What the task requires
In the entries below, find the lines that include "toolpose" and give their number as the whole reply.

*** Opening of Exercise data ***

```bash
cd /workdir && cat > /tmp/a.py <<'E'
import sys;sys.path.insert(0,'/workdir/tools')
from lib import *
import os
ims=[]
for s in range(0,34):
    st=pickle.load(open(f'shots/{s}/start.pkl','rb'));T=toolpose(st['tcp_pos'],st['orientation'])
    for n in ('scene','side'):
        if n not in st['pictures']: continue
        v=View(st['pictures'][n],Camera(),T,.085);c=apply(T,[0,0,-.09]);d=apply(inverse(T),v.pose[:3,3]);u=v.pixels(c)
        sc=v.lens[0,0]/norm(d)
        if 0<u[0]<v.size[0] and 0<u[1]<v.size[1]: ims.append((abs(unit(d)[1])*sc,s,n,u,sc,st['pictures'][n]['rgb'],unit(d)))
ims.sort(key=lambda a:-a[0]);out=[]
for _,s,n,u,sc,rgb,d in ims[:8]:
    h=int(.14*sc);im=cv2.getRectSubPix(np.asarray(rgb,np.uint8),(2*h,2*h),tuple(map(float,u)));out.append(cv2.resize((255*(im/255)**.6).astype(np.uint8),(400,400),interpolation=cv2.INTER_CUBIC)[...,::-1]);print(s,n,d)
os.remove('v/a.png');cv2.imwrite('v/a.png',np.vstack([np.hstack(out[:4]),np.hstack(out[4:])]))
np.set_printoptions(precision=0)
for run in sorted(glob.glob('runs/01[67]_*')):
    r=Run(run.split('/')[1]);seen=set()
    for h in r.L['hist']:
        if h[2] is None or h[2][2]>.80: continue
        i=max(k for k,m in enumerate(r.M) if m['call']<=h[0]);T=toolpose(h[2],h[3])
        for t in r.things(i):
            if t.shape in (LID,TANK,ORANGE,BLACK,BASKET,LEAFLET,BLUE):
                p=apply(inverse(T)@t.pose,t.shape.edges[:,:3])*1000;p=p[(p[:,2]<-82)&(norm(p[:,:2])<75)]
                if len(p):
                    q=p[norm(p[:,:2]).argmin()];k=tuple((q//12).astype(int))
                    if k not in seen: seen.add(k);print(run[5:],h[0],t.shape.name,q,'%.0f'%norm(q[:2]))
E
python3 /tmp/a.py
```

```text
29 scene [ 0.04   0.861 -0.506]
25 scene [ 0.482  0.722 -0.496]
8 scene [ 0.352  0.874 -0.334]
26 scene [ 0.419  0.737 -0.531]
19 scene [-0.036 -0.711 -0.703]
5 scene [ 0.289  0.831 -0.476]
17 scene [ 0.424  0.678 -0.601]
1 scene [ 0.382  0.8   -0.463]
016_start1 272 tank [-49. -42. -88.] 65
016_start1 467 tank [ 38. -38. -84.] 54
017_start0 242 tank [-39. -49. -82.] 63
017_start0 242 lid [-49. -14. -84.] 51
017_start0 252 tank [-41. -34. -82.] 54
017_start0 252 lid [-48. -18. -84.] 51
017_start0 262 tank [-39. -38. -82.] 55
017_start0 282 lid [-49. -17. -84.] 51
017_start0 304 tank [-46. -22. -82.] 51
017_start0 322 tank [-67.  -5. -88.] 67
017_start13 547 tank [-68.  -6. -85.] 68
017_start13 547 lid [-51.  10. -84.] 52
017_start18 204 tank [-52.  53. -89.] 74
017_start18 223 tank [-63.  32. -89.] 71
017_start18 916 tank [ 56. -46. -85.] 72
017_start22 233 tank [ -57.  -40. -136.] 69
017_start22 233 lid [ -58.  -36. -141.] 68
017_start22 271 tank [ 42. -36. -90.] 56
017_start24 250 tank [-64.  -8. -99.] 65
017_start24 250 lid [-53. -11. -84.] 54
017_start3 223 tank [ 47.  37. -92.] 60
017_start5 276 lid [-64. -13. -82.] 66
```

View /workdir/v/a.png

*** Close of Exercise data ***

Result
2